Как же он бесит меня. Вспышка гнева ослепляет. Куда его вообще несет?

- Это не мешало твоим дружкам устраивать мне темные в школьном дворе. Пока ты делал вид, что все хорошо, что ты ничего не замечаешь. И моя мать не пила!

- Хорошо-хорошо! – поднимаю руки. – Остынь! Я понял, я не прав.

У Кира плечи прыгают вверх и вниз, ноздри раздуваются, но он все же останавливается. Молчит, приходит в себя, берет над эмоциями контроль.

- Слышишь, а неплохой совет мозгоправ дал. Выговориться, - усмехается брат. - Еще бы в морду тебе дать.

Как-то случайно выходит, но напряжение растворяется. Оставляет за собой лишь легкий шлейф.

- Чувак, я понял. Давай жить дружно.

Протягиваю раскрытую ладонь и жду ответа.

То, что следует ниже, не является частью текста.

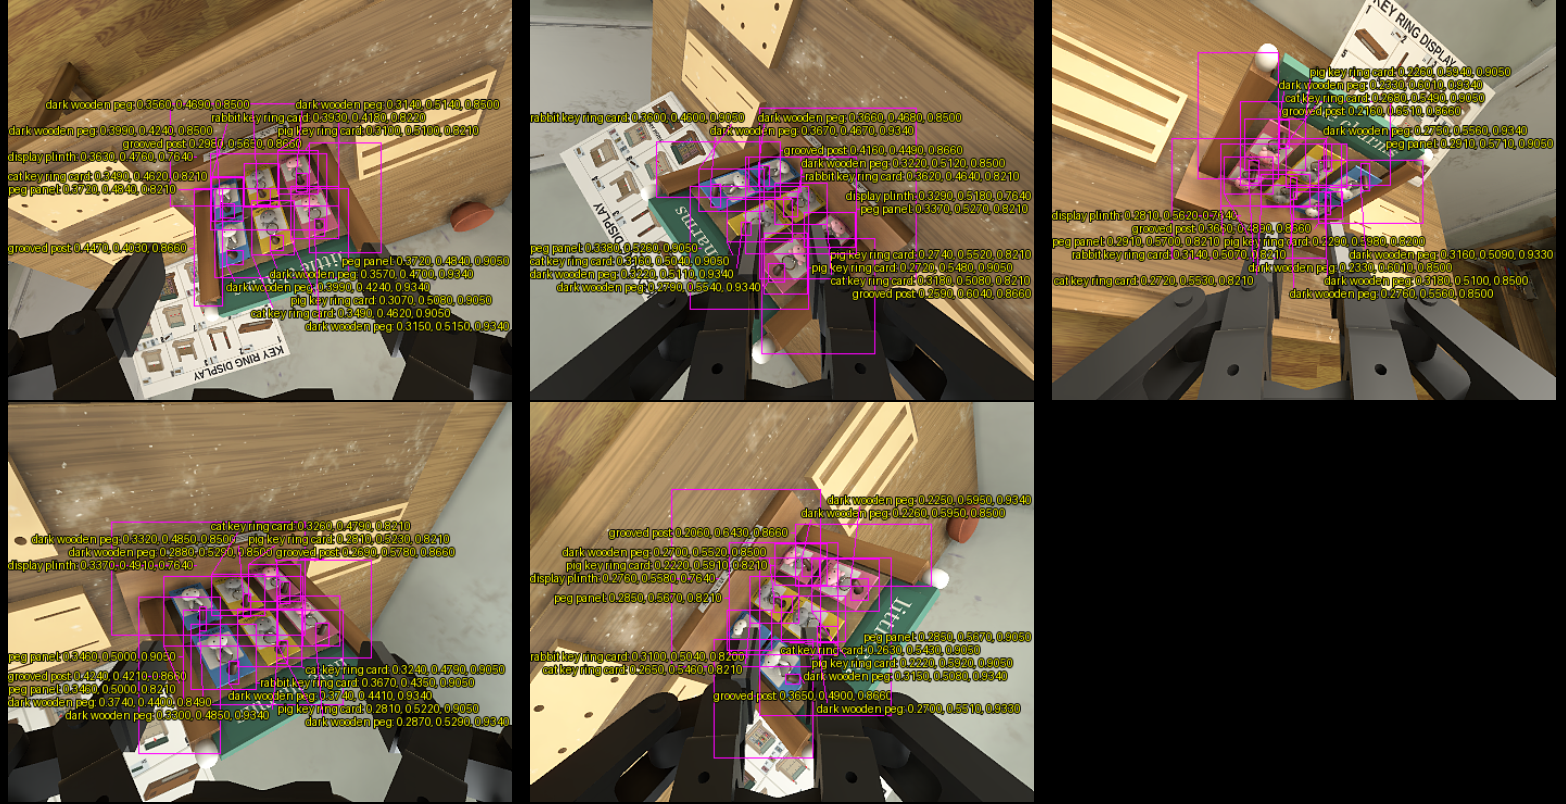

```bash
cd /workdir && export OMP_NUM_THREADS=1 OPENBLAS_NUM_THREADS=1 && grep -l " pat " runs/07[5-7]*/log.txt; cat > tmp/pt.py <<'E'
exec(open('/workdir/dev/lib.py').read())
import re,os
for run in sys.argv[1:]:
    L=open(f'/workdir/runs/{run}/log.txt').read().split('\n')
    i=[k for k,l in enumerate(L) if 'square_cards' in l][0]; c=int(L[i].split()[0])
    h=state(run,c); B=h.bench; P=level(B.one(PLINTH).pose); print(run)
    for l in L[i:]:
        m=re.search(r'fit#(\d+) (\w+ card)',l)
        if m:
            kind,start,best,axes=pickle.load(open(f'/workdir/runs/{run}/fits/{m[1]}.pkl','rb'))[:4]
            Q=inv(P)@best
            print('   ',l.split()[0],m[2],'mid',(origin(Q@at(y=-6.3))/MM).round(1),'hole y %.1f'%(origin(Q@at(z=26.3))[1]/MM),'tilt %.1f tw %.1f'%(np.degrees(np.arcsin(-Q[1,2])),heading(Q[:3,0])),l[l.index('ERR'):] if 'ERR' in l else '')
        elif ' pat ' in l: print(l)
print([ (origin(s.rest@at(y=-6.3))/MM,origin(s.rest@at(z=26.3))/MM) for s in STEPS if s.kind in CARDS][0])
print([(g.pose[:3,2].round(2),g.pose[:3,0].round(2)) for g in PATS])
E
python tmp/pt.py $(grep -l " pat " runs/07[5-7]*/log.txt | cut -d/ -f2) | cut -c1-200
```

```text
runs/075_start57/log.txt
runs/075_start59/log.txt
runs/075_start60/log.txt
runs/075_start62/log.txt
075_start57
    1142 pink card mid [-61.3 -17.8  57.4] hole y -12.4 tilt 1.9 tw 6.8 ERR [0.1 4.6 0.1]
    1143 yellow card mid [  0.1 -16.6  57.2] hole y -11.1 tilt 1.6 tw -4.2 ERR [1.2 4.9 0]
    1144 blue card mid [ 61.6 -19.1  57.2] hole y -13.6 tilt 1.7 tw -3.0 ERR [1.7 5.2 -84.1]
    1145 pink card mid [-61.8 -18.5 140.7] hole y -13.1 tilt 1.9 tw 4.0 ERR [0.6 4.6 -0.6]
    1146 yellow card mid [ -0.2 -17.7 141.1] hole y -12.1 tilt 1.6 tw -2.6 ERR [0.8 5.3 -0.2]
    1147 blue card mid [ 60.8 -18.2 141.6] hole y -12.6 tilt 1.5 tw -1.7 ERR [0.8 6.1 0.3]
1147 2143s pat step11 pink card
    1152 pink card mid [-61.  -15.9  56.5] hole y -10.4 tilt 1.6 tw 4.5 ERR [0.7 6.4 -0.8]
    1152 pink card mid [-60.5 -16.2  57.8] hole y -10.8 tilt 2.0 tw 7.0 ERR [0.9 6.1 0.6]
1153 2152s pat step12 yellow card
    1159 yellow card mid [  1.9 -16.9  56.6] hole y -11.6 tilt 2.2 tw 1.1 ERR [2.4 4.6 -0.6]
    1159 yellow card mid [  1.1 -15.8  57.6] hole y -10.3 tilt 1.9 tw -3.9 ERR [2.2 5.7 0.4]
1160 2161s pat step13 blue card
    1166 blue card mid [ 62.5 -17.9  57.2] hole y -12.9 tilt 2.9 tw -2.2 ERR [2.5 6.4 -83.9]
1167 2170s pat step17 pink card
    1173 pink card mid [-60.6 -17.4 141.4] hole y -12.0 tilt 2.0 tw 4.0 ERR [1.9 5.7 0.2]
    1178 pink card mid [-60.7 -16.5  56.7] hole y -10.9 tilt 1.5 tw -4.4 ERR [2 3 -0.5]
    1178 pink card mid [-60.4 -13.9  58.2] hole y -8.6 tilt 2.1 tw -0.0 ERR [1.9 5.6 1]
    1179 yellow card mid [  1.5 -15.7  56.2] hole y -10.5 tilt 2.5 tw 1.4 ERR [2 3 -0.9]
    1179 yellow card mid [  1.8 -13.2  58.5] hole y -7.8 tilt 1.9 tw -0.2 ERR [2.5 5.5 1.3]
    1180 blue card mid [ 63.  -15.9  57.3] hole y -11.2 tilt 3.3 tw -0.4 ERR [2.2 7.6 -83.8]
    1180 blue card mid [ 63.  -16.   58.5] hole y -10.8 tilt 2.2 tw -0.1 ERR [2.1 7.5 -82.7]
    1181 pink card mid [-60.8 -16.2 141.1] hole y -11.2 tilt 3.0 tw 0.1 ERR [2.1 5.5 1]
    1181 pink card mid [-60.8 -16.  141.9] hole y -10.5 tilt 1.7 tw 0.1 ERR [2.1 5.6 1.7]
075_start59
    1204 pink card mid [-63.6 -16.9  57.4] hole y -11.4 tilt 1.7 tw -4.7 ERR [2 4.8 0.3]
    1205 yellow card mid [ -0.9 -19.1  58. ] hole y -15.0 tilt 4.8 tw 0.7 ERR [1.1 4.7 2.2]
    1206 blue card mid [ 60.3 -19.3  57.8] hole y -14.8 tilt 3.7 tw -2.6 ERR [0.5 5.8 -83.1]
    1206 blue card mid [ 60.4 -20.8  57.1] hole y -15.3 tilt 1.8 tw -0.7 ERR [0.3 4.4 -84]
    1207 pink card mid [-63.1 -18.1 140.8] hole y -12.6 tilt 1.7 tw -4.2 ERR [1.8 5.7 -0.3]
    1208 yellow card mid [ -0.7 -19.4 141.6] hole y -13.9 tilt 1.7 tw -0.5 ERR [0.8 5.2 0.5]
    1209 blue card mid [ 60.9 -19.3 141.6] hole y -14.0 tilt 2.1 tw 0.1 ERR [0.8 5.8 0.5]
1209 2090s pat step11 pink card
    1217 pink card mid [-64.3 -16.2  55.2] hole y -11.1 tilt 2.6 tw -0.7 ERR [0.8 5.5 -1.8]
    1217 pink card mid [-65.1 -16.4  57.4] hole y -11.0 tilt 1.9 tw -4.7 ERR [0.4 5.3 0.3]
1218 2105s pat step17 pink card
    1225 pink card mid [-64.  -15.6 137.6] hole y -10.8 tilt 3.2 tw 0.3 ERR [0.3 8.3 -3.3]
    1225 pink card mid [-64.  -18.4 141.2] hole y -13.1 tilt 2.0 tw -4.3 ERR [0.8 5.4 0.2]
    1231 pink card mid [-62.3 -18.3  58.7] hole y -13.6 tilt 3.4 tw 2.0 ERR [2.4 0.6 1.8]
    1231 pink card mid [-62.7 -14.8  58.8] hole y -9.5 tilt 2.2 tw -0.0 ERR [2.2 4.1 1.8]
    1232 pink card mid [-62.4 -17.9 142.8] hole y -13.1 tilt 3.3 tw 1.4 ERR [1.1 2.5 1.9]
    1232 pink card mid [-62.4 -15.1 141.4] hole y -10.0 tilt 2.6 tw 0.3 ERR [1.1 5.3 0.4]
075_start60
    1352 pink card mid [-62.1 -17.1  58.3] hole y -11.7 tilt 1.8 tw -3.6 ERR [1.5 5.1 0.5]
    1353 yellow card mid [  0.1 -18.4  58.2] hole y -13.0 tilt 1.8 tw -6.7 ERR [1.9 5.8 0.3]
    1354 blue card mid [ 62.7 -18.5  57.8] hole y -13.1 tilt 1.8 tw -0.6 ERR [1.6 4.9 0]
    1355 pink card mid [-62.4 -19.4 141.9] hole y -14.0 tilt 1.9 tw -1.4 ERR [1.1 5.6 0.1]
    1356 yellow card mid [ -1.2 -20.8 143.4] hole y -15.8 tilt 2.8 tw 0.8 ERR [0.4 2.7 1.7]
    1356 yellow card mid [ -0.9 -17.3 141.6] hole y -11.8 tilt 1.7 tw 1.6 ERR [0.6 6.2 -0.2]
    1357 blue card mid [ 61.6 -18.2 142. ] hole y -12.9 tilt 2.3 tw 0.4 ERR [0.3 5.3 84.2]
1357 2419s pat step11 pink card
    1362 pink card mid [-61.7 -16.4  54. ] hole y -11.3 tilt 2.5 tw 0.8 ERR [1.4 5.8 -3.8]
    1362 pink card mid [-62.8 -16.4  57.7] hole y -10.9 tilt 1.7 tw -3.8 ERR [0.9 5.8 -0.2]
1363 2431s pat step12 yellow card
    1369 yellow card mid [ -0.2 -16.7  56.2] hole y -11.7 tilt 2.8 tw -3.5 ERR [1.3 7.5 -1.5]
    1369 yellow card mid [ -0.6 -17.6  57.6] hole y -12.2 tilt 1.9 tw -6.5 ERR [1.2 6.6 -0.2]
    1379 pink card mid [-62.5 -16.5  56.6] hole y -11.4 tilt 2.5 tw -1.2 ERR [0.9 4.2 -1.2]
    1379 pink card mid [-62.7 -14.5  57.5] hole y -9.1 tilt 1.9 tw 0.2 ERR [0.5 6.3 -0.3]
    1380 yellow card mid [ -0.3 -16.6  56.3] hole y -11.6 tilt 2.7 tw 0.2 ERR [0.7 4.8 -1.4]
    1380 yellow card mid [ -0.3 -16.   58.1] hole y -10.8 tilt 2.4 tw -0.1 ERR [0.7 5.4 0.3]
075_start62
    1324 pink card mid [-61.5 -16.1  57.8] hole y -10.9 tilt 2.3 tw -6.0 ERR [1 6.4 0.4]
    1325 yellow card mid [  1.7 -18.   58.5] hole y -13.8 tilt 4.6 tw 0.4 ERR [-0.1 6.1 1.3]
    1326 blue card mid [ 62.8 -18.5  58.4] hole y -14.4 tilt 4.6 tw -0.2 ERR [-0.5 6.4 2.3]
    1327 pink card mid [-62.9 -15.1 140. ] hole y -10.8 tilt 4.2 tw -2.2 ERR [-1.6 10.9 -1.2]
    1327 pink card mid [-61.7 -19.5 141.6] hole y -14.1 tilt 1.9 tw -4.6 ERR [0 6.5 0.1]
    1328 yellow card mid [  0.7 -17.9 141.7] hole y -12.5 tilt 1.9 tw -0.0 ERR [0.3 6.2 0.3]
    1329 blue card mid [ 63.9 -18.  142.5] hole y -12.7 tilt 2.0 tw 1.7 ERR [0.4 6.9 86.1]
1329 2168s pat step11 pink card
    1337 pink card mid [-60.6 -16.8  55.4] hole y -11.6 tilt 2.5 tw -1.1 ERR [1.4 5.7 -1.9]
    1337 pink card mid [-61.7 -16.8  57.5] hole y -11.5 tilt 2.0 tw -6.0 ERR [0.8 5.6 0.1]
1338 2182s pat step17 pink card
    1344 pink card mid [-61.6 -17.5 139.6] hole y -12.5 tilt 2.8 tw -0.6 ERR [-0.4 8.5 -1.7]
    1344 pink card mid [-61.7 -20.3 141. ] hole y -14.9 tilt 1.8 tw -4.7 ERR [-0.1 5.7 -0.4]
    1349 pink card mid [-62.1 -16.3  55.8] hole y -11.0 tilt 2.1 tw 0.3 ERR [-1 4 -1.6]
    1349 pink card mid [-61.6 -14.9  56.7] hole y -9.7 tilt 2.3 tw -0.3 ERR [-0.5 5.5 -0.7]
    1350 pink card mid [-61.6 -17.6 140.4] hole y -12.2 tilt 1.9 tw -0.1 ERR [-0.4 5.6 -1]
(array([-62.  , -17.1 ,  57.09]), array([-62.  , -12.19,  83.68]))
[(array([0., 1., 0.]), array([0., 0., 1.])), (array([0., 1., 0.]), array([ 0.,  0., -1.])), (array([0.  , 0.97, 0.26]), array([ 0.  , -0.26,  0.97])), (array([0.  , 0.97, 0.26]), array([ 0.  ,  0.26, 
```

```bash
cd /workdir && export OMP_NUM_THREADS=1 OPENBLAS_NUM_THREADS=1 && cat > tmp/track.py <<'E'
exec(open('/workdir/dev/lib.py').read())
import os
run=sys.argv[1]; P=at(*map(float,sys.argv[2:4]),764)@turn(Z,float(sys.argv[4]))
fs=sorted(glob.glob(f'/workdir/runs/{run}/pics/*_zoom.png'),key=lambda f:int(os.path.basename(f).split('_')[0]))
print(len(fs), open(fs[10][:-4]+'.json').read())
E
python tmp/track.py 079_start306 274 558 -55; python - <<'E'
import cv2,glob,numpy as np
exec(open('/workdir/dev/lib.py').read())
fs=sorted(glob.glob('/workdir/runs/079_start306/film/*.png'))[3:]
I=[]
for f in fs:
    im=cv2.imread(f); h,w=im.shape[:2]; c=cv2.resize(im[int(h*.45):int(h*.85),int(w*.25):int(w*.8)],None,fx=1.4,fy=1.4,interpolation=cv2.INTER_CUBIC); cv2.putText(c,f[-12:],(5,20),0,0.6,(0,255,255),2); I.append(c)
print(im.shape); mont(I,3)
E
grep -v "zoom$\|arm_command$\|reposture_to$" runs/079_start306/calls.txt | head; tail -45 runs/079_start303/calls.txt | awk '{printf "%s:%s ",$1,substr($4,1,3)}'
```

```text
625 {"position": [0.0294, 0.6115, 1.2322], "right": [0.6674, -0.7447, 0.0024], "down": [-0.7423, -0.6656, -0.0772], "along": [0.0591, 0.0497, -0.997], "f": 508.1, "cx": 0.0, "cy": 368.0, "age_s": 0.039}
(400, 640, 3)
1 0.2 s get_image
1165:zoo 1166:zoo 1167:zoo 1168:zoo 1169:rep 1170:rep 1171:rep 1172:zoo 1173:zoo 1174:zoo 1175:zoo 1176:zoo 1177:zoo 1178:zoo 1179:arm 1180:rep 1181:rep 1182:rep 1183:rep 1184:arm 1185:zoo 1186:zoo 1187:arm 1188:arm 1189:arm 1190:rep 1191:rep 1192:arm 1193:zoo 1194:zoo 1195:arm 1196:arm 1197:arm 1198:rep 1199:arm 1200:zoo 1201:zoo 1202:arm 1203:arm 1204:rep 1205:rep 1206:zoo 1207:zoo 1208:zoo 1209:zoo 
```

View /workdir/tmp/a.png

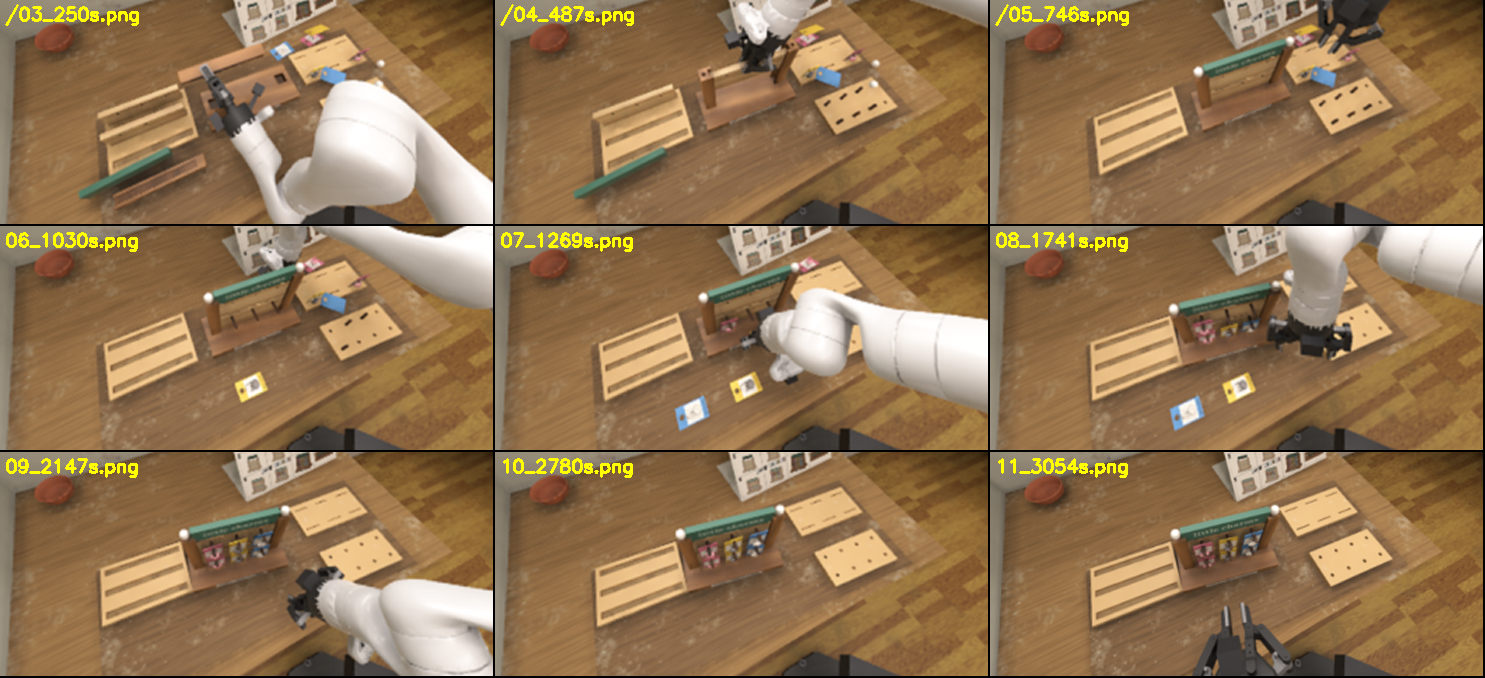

Кир смотрит на меня, а я не пойму, что у него на уме. Никогда не понимал. Глаза у брата похожи на черные дыры. Думает, прикидывает в голове. Но, в конце концов, отвечает на рукопожатие.

Я не отпускаю, когда пытается отнять ладонь. Тяну его и хлопаю по плечу. Не знаю, что думать, но пока и не собираюсь. Выяснили и ладно. Мы не враги с ним.

Лишь сейчас осознаю, что клуб теперь полностью мой. Слишком круто, чтобы быть правдой. Я люблю это место всей душой.

Только в бочке меда мешает деготь. «Юность». Что с ней теперь делать? Я обещал помочь.

- Слышишь, а ты чем собираешься заняться? Деньги нужны? – спрашиваю у Кира.

- Деньги всегда нужны.

- А если я поручусь за тебя перед хорошим человеком? Я насчет «Юности». Слышал, может?

- Да, все про это место сейчас говорят после новогодней вечеринки.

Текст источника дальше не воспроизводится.